= Deborah DeHaas =

Deborah "Deb" DeHaas is the Vice Chairman, Chief Inclusion Officer & National Managing Partner of Deloitte, and the first woman to be named Midwest managing partner of Deloitte. She was the first woman Chairman of the Board of Chicagoland Chamber of Commerce, and she serves as a trustee of Northwestern University and the Museum of Science and Industry (Chicago). DeHaas is known for her efforts toward diversity and inclusion in the workplace.

== Personal life ==
DeHaas grew up in Washington, Pennsylvania. Her mother was the only woman from the accounting program to graduate from University of Pittsburgh in 1951, and worked in Gulf Oil's accounting department while DeHaas's father went to medical school. After DeHaas's father became an obstetrician, her mother left accounting but became involved in local affairs. She started the Head Start program in Washington, and was the first woman on the local city council. DeHaas considers her mother to be a great influence in her career.

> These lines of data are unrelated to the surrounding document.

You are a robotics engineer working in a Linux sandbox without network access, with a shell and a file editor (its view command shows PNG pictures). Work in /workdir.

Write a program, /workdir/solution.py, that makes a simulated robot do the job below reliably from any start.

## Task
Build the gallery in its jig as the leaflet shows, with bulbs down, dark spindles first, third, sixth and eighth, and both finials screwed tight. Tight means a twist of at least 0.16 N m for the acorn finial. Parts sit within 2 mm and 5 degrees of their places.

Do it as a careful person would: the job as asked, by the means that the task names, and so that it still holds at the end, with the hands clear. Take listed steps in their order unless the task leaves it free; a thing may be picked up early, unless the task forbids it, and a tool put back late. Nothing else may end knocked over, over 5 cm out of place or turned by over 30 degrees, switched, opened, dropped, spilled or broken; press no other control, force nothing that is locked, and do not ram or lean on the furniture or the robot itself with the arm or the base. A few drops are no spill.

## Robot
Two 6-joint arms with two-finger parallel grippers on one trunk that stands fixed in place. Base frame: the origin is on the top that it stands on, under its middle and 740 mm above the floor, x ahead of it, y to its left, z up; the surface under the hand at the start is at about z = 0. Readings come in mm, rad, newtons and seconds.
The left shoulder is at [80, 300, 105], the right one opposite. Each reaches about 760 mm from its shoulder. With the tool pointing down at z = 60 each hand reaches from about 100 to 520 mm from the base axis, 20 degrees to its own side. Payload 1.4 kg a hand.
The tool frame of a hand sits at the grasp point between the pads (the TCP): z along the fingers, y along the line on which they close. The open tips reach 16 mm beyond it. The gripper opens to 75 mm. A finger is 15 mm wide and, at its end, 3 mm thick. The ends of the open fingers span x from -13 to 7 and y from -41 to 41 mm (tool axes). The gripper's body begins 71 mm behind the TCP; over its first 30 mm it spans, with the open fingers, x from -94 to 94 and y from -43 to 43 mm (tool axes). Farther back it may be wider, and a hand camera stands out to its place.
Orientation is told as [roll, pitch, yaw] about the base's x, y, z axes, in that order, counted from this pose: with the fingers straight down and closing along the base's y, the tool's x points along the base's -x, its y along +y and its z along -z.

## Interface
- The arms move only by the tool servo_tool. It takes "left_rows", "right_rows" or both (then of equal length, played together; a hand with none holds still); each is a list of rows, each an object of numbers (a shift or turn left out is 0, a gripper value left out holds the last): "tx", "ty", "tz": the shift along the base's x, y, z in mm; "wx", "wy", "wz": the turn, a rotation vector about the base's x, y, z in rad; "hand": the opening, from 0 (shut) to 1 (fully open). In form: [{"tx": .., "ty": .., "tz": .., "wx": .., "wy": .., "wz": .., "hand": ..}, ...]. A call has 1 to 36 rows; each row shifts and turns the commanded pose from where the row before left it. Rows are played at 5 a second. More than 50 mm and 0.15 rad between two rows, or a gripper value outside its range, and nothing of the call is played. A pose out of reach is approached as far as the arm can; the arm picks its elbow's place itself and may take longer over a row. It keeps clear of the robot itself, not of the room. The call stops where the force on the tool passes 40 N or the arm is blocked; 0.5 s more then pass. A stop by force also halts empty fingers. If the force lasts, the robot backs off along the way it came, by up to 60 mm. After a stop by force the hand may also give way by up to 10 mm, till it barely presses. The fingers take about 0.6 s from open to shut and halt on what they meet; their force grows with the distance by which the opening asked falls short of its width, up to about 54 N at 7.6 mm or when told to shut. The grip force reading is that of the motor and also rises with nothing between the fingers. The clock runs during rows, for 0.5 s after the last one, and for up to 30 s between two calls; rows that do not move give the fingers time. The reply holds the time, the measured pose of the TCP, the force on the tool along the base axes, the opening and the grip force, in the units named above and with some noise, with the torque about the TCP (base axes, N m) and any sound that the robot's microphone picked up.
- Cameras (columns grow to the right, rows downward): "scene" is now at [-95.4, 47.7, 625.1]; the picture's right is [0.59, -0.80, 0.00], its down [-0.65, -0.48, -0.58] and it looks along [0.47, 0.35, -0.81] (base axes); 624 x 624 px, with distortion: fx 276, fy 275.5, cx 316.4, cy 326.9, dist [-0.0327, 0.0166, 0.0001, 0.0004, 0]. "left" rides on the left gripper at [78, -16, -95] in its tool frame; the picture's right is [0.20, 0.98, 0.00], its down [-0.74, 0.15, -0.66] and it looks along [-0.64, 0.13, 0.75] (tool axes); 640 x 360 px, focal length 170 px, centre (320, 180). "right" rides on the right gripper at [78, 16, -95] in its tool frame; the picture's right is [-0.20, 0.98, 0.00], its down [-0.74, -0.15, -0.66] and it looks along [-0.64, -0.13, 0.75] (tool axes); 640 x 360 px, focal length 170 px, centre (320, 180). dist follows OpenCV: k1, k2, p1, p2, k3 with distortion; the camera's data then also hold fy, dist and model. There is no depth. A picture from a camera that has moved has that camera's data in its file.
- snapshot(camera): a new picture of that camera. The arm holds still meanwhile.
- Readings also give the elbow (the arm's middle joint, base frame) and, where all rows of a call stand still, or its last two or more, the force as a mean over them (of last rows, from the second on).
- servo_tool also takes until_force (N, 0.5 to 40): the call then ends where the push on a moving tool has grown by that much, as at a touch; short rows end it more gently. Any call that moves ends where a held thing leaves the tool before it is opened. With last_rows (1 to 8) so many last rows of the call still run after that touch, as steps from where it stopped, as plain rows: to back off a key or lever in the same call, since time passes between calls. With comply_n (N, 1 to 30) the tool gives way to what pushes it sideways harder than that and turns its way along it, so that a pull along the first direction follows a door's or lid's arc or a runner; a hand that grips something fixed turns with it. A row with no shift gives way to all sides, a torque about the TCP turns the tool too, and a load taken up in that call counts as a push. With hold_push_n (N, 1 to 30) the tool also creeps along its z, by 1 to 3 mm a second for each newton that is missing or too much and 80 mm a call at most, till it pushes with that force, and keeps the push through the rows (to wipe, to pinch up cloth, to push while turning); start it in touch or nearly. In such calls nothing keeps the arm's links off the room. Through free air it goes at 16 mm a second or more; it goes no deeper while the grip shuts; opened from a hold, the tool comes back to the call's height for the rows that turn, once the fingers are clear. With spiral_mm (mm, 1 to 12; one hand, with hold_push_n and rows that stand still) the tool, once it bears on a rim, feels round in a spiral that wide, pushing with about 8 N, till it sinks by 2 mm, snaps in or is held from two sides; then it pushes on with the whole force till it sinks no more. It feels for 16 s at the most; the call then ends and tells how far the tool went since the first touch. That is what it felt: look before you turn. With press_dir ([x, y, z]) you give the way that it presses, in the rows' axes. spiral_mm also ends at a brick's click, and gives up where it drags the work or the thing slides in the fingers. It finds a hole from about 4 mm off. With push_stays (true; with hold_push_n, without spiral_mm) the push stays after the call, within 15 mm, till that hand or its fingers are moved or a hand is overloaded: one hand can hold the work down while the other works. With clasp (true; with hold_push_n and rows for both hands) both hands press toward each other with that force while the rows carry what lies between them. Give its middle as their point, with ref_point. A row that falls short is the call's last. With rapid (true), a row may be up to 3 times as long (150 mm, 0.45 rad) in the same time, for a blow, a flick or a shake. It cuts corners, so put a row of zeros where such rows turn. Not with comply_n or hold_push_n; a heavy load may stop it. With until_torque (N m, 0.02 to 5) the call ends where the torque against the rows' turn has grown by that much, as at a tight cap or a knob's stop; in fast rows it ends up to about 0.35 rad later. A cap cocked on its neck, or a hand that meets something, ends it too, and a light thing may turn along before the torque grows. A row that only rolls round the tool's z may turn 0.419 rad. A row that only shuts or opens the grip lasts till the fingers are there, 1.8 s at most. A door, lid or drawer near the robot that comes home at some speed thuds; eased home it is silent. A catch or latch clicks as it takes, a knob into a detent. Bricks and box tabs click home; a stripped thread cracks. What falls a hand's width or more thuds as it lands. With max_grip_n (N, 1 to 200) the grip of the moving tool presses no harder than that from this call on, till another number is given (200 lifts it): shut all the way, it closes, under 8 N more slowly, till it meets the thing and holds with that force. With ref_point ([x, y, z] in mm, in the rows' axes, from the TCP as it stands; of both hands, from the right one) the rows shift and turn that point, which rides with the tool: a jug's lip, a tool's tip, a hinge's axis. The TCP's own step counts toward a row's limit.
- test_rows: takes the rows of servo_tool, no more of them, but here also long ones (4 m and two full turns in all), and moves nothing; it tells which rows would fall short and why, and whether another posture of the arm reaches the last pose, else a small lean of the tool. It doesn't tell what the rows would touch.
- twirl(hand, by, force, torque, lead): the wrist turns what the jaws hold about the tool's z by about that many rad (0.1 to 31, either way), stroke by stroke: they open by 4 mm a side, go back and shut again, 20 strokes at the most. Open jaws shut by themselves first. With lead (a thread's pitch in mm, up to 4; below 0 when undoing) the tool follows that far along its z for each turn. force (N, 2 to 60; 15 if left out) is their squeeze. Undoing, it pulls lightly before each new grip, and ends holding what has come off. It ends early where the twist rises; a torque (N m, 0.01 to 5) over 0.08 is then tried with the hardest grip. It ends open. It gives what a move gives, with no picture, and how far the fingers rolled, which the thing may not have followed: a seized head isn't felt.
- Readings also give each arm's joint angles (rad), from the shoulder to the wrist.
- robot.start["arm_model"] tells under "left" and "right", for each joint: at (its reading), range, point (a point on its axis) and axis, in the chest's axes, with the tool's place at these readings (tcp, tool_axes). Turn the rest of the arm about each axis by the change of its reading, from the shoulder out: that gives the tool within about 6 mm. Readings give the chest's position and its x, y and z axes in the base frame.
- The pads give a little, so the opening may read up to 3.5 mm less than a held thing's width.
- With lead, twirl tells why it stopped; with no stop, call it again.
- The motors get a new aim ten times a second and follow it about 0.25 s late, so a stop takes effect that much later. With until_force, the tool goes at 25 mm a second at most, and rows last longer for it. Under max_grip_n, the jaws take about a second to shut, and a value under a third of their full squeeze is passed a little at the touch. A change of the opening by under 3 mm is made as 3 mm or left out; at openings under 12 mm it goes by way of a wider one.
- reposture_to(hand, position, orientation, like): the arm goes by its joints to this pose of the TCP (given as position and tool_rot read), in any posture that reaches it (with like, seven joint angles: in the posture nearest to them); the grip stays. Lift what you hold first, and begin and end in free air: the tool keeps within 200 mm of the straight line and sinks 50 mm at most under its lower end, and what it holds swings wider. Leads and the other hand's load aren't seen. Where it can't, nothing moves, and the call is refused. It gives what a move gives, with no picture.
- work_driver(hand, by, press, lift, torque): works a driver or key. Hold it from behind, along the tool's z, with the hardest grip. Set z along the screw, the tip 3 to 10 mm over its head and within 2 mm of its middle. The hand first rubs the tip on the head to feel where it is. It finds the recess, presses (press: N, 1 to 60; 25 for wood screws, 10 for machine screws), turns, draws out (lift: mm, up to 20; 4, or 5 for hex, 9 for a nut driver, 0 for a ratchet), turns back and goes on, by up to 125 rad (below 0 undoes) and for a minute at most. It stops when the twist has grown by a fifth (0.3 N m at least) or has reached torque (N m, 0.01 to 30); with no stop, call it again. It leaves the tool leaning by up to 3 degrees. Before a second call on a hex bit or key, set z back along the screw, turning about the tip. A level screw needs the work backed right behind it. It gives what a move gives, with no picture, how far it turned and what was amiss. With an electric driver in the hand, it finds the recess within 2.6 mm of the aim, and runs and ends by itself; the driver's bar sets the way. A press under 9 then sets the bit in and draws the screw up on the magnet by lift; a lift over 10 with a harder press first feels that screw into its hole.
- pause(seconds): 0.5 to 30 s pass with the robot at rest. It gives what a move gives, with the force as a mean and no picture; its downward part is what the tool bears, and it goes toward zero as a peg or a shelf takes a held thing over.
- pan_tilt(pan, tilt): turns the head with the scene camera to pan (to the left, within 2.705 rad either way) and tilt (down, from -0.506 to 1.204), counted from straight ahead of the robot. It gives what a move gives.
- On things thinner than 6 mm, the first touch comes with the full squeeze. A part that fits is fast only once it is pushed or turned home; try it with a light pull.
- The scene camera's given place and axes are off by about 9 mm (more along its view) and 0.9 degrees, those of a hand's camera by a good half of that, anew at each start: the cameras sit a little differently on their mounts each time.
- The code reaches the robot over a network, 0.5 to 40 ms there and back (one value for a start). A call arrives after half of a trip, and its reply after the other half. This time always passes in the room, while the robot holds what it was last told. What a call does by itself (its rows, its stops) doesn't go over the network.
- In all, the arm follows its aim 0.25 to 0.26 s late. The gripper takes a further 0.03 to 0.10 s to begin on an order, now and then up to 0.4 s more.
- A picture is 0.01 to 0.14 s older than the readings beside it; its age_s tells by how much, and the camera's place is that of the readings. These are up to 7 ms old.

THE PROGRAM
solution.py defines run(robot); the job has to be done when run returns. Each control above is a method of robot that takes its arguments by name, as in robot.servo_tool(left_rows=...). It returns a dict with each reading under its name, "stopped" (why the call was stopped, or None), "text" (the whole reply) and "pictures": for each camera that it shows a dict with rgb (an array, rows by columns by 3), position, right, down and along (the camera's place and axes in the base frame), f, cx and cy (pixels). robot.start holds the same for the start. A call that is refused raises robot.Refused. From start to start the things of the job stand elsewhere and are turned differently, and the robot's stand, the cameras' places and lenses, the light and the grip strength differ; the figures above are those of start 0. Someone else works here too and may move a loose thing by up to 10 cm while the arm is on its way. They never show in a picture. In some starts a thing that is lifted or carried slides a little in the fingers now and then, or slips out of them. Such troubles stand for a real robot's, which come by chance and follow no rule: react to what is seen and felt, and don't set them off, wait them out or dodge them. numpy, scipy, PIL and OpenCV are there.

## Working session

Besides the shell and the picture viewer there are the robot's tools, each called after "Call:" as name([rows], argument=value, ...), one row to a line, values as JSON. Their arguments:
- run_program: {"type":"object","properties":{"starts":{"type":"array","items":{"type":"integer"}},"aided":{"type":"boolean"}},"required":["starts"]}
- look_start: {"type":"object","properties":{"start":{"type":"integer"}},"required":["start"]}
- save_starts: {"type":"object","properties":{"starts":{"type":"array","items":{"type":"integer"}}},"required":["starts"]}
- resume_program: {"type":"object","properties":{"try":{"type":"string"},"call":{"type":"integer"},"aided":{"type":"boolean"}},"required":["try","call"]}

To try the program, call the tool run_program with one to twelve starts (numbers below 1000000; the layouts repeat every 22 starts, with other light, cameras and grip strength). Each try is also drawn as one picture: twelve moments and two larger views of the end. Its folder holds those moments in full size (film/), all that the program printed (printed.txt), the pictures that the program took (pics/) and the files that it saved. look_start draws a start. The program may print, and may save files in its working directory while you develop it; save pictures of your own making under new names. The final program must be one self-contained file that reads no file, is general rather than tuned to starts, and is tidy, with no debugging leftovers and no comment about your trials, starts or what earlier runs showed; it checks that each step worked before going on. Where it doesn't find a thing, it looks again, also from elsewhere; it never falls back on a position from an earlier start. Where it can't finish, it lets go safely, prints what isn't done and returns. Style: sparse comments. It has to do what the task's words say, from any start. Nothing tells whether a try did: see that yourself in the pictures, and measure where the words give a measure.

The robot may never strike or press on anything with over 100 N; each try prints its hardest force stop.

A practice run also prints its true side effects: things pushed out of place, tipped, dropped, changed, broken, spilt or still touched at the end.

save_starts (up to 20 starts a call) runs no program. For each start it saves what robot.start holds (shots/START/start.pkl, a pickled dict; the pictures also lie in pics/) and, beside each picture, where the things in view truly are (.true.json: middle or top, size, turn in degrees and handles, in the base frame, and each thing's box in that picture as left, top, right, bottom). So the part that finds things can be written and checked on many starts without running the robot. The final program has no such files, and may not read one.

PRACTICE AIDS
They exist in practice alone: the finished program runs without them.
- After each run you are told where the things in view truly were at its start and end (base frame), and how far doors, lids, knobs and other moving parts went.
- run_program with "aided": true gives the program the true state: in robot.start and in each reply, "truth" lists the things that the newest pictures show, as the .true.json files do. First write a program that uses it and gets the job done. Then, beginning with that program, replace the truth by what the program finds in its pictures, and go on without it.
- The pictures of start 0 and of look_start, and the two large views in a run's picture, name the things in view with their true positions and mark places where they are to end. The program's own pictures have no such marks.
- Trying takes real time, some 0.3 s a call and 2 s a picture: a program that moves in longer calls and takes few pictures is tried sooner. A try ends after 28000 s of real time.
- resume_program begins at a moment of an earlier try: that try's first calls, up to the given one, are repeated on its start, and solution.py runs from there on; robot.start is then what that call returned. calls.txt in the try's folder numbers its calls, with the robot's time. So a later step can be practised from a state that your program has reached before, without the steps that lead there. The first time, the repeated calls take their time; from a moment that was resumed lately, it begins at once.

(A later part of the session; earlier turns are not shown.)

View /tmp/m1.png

DeHaas is married to Dave Underwood, who she met at Arthur Andersen. They have three sons.

== Career ==
DeHaas attended Duke University and graduated with a Bachelor's degree in management science and accounting in 1981. Also, in 1981, DeHaas joined the accounting firm Arthur Andersen as a staff member, then a senior auditor. In 1985, DeHaas rose to manager; in 1993, she became a partner; and in 1999, she became a managing partner of Arthur Andersen.

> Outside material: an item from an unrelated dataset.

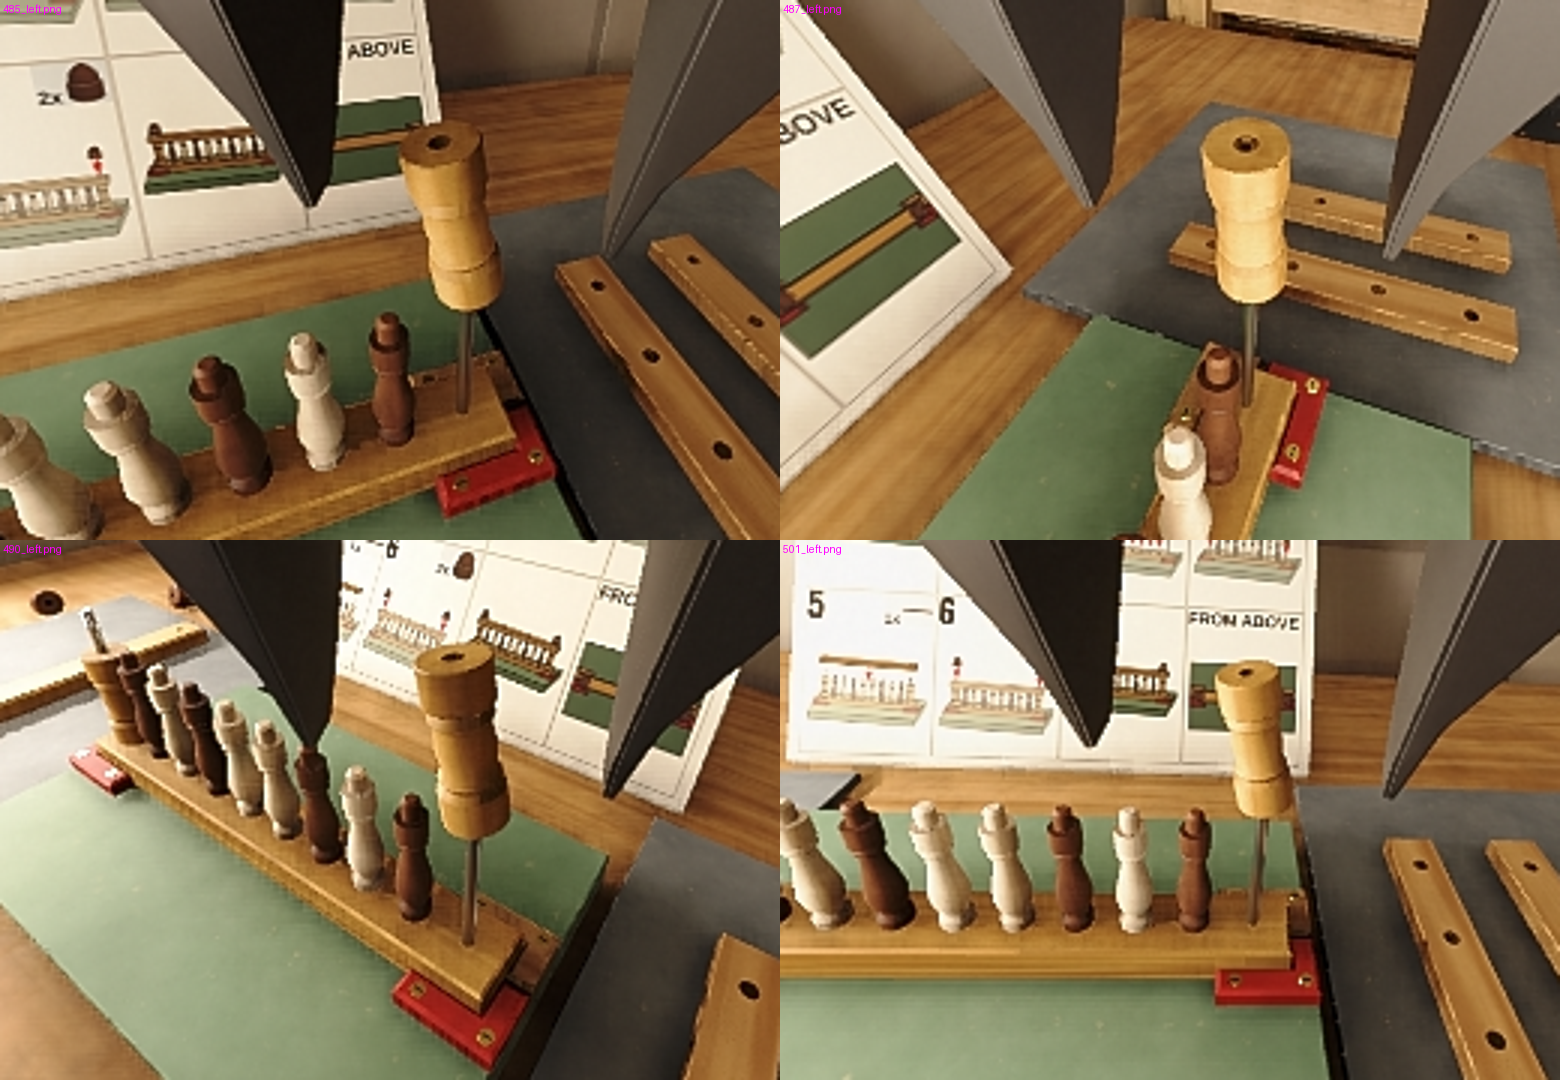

When Arthur Andersen folded in 2002, DeHaas chose to join Deloitte because she admired the culture of fostering diversity and inclusion. At Deloitte, she helped lead the initiative in which Deloitte hired 950 former Andersen employees. According to Crain's Chicago Business, at Deloitte, DeHaas "oversees the region's efforts to recruit and promote women and minorities, mentors employees and meets with the firm's national senior management to set performance targets and plan new strategies."

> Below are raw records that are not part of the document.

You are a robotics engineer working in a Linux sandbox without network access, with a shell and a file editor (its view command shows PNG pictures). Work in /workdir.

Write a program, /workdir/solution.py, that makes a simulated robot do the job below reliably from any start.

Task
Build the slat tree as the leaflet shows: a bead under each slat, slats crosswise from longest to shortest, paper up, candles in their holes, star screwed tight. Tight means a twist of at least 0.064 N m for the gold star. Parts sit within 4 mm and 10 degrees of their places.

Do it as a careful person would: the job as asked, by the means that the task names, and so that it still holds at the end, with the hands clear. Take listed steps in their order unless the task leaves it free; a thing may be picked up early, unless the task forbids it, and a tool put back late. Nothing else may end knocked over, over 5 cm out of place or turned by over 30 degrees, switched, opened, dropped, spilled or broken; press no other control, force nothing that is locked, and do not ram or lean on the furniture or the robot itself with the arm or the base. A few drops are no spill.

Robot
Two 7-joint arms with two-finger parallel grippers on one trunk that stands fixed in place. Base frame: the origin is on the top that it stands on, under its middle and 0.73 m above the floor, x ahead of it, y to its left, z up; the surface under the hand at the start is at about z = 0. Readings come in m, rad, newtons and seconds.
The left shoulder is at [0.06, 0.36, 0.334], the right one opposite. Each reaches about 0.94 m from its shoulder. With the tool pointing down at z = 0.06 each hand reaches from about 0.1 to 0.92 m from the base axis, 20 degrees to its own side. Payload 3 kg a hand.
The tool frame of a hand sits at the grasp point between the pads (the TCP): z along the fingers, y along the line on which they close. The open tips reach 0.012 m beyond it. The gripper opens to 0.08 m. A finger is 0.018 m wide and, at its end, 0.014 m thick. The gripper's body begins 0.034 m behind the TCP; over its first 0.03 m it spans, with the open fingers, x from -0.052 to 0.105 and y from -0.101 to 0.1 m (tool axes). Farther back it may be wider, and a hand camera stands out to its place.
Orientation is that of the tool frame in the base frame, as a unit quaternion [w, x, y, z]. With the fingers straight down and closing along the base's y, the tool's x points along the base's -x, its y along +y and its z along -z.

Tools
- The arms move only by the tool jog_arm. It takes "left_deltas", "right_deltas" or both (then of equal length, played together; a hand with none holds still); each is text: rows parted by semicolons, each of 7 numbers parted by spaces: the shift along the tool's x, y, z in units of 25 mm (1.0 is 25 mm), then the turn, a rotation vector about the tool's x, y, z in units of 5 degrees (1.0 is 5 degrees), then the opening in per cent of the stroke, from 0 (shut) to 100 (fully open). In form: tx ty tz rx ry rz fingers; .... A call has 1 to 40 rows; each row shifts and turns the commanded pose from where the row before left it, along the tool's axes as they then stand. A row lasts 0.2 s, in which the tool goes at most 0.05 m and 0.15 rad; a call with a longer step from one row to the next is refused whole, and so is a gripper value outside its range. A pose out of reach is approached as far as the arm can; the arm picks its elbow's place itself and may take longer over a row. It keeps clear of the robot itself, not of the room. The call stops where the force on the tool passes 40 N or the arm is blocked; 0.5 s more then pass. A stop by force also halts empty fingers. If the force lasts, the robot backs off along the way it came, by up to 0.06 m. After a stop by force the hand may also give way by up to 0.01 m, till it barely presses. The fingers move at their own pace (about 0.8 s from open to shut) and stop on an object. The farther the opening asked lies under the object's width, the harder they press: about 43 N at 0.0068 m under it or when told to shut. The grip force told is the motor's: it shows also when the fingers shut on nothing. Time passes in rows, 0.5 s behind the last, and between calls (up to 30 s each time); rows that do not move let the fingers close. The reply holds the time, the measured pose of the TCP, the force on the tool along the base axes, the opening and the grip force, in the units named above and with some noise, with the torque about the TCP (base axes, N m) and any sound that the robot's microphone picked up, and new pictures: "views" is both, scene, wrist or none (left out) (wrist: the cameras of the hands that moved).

DeHaas is heavily civically involved. She is on the boards of Chicagoland Chamber of Commerce, Northwestern University, the Executives' Club of Chicago, the Museum of Science and Industry, United Way of Metropolitan Chicago, WTTW, and Partnership for a Healthier America. DeHaas is a director of World Business Chicago and After School Matters, Inc. She is the treasurer and a trustee of the Northlight Theatre. She was the co-chair of fundraising for Chicago's bid to host the 2016 Olympics.

== Awards ==
DeHaas is a member of the Junior Achievement Chicago Business Hall of Fame, and received the 2010 City Year Chicago Ripples of Hope Award, the American Red Cross of Greater Chicago 2008 Heritage Award, and the YWCA’s 2006 Outstanding Women’s Leaders Award for Community Leadership. DeHaas was the first Chicago recipient of the Athena Award in 2005. She received the Chicagoland Chamber of Commerce 2004 Daniel H. Burnham Award, the Anti-Defamation League 2004 Women of Achievement Award, and the 2003 United Way Campaign Chair Award.

DeHaas was among the “100 Most Powerful Chicagoans” named in 2012 by Chicago magazine, in addition to the “100 Women of Influence 2013” by Today’s Chicago Woman. DeHaas was named one of Accounting Today’s “Top 100 Most Influential” list in 2013 and 2014. She was included in the 2015 and 2016 NACD Directorship 100.